Я не заметила, чтобы деревенские относились к помещику или его семье враждебно, хотя они и держались в отдалении. Однако, как и всем «классовым врагам», им давалась работа, которую никто не хотел выполнять. Оба сына получали на одно очко меньше, чем остальные мужчины, хотя работали лучше всех в деревне. Они казались мне очень умными, самыми утонченными молодыми людьми в округе. От остальных их отличала мягкость и доброта, и я поймала себя на том, что из всей деревенской молодежи мне ближе всего именно они. Несмотря на их достоинства, ни одна девушка не желала за них идти. Их мать рассказала мне, как много она потратила на подарки тем немногим невестам, которых предлагали свахи. Они принимали одежду и деньги и исчезали. Другие крестьяне могли потребовать подарки обратно, но семья помещиков не имела на это права. Она долго вздыхала о том, что ее сыновьям, видно, никогда не найти хороших жен. Но они, по ее словам, несли свою беду легко и утешали ее после каждой неудачи. Они предлагали работать в рыночные дни, чтобы вернуть потраченное ею на подарки.
Обо всех этих несчастьях мне рассказывали совершенно спокойно. Здесь даже ужасная смерть воспринималась как падающий в пруд камень, над которым мгновенно сходится невозмутимая вода.
В деревенской тиши, лежа безмолвными ночами в нашей мокрой хижине, я много читала и думала. Когда я только приехала в Дэян, Цзиньмин отдал мне несколько ящиков книг с черного рынка, которые ему удалось собрать благодаря тому, что любителей обысков отправили в «школы кадров» в Мии, вместе с нашим отцом. Работая днем в поле, я с нетерпением ожидала нового свидания с очередным оставленным дома томиком.

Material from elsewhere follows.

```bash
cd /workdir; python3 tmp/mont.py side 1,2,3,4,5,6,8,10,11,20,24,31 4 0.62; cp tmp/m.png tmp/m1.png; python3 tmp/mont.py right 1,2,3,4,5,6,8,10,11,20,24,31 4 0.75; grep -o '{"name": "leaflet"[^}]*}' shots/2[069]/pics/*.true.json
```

Я глотала книги, пережившие сожжение отцовской библиотеки. Прежде всего — полное собрание сочинений Лу Синя, великого китайского писателя 1920–х–1930–х годов. Он умер в 1936 году, до прихода коммунистов к власти, поэтому избежал преследований и даже стал любимцем Мао, в то время как любимого ученика и ближайшего соратника Лу Синя, Ху Фэна, Мао лично назвал «контрреволюционером» и на десятки лет упрятал в тюрьму. Именно преследование Ху Фэна стало поводом для охоты на ведьм 1955 года, когда арестовали маму.
Отец очень любил Лу Синя. В детстве он часто читал нам его эссе. Тогда я их не понимала, даже с папиными объяснениями, но теперь увлеклась. Я обнаружила, что их сатира могла быть направлена не только против Гоминьдана, но и против коммунистов. У Лу Синя не было идеологии, только просвещенный гуманизм. Его скептический гений бросал вызов всевозможным идейным установкам. Он был одним из тех людей, чей вольный ум помог мне избавиться от пропагандистских шор.
Папино собрание классиков марксизма также сослужило мне добрую службу. Я читала беспорядочно, водя пальцем по темным словам, и не понимала, какое отношение эти споры немцев XIX столетия имеют к маоистскому Китаю. Однако меня привлекало то, с чем я редко сталкивалась в Китае — безупречная логика оппонентов. Чтение Маркса научило меня рассуждать и анализировать.